Un Chevrolet Corvette C7.R compitiendo en las 24 horas de Le Mans

La eficiencia aerodinámica, entendida como un hermoso truco para conseguir que un coche consuma menos combustible, se atisba como un reclamo para los aficionados más jóvenes. Concienciados con el cambio climático, buscan que su tan querida pasión por las carreras no choque de bruces con sus planteamientos en pos del futuro del planeta. O al menos, que choque lo menos posible. Así pues, las marcas estadounidenses han visto el saliente donde meter la cuña de algunos planteamientos un tanto distintos a los habituales.

Motores más pequeños y silenciosos, posiciones diferentes de montaje de los trenes de potencia o posición de los escapes lo más eficiente posible. Todo esto puede sonar extraño, pero es hacia lo que va la industria del automóvil, y como consecuencia, la industria de las carreras. Y en Estados Unidos, a pesar de todo, también. Prueba de ello es el nuevo C8.R, equipando el motor en posición central, lo que afecta de manera notoria al sonido que sale por sus escapes. Esa nueva melodía es más aguda, más suave y menos personal. Es un Corvette, sí; pero no tanto. Acostumbrados a su característica música, este coche se asemeja menos a lo que asociamos con su apellido.

Dos ejemplares del Chevrolet Corvette C7.R de la estructura oficial Corvette Racing

Así pues, con todo esto, ¿qué nos queda? Únicamente, el dar una majestuosa despedida al último Corvette desgarrador. El C7.R será recordado por ello, por ser el que puso punto y final a una saga de coches de competición reconocibles en la distancia por su sonido característico. El último en ponerte la carne de gallina antes de verlo. Lo escuchas y sabes que se está acercando. Y antes de que lo tengas delante, un escalofrío te recorre la espina dorsal. Cuando aparece ante tus ojos, sientes que su chasis amarillo es lo más bello que has visto nunca. Se aleja y notas la pérdida, anhelando volver a sentir lo mismo en la próxima vuelta.

El Chevrolet Corvette C7.R es un verdadero monstruo de carreras. Sustituyó al casi eterno C6.R, emblema de la marca de la cruz dorada durante casi diez años, logrando desde 2014 resultados destacados, tanto en Estados Unidos como en Europa. De la mano de pilotos como Tommy Milner, Oliver Gavin, Antonio García, Jan Magnussen, Marcel Fässler o Mike Rockenfeller, además de otros que han ido subiendo y bajando del asiento, ha conseguido triunfar en el Campeonato de Sportscar del IMSA, incluyendo victorias en circuitos como Sebring, Daytona o Long Beach; además de la victoria en la categoría GTE Pro en las 24 Horas de Le Mans de 2015 y un par de podios más en 2014 y 2017.

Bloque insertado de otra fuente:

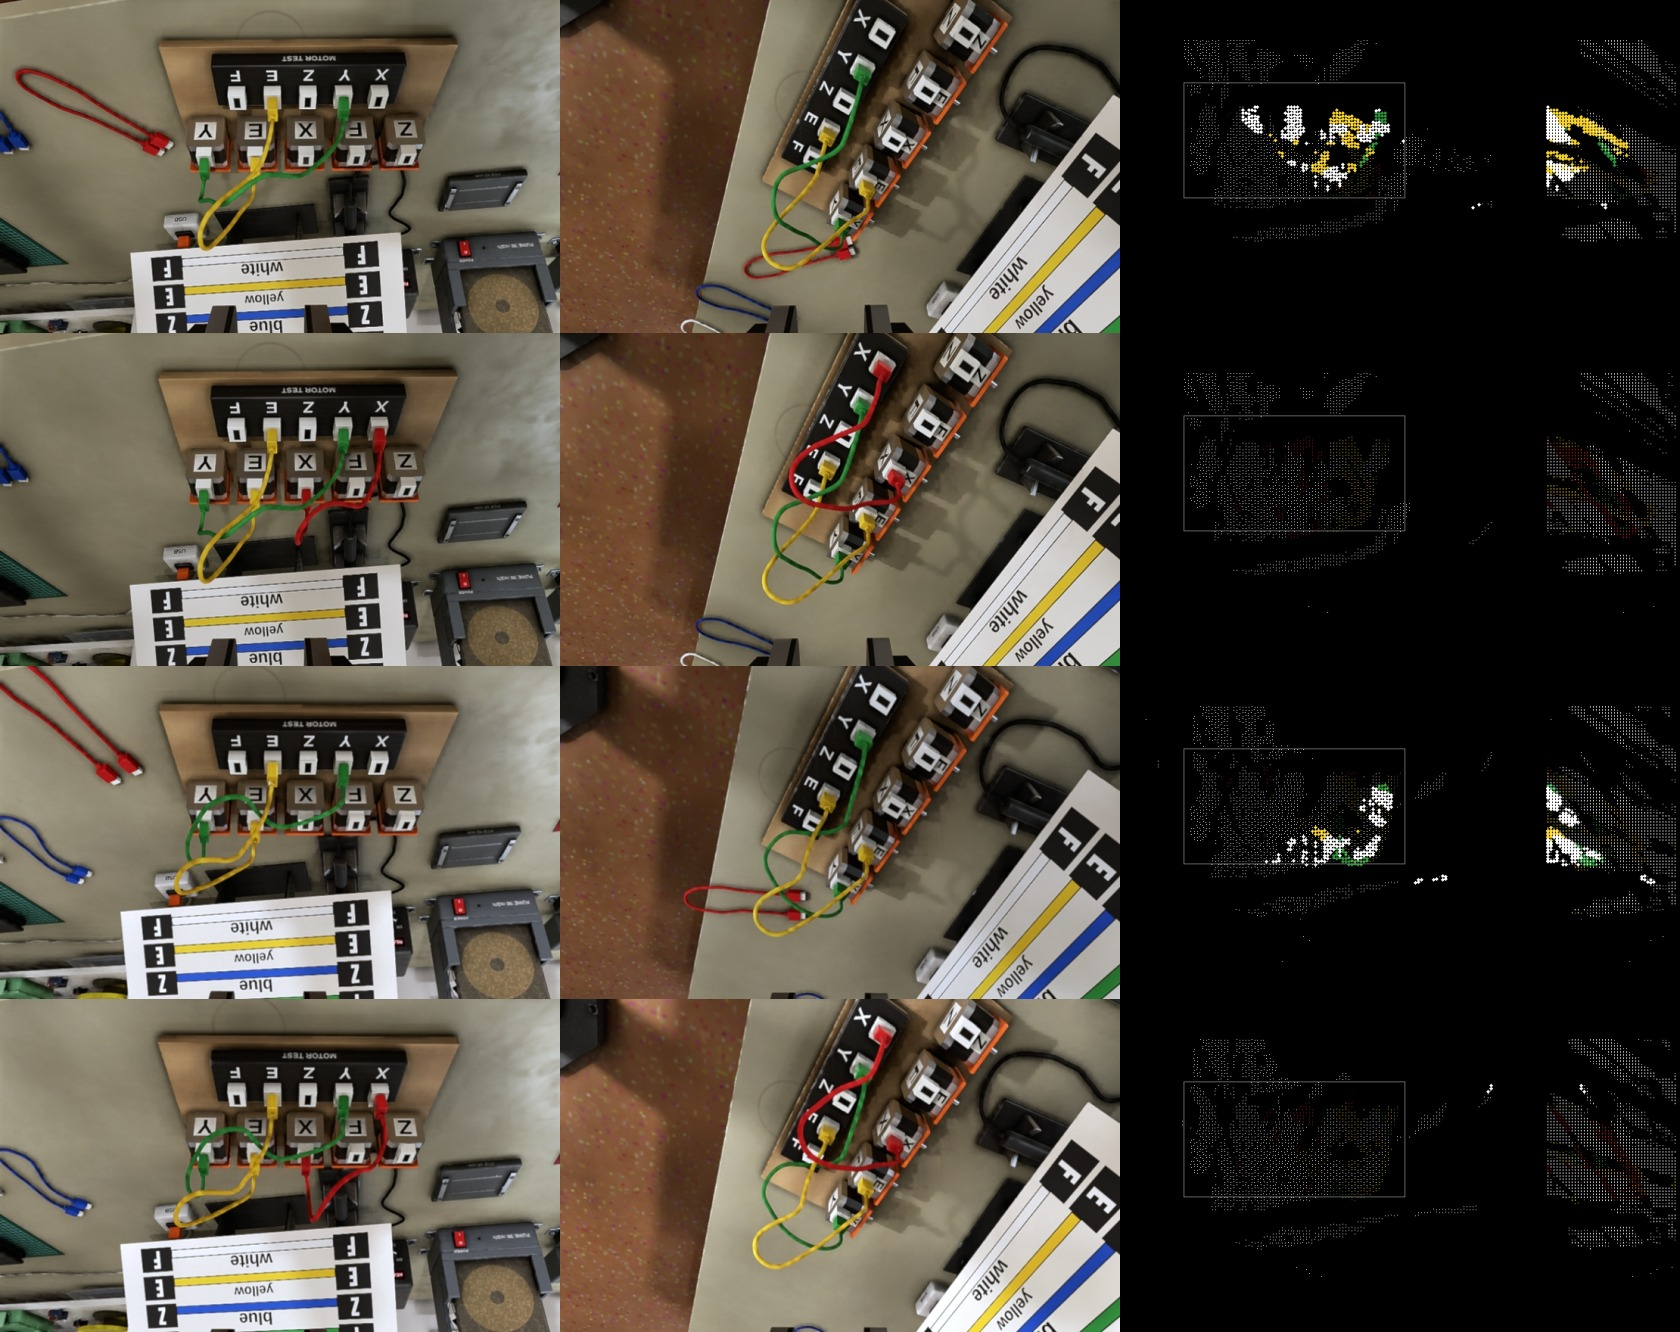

Un Chevrolet Corvette C7.R se aleja levantando agua de lluvia tras atronar al público con su sonido desgarrador

Su historial es para enmarcar. Los resultados han estado ahí y deja el listón alto para su sucesor, el C8.R. Pero lo que de verdad es de exposición es su motor. Esa bestialidad de propulsor capaz de hacerte temblar en la distancia. Un orfeón entonando notas cabreadas al compás de las revoluciones de un V8 atmosférico de 5,5 litros montado en la parte delantera del coche. Un sinfín de acordes que desde esa posición se despiden para siempre. Ha sido un placer. ¡Qué hermoso placer!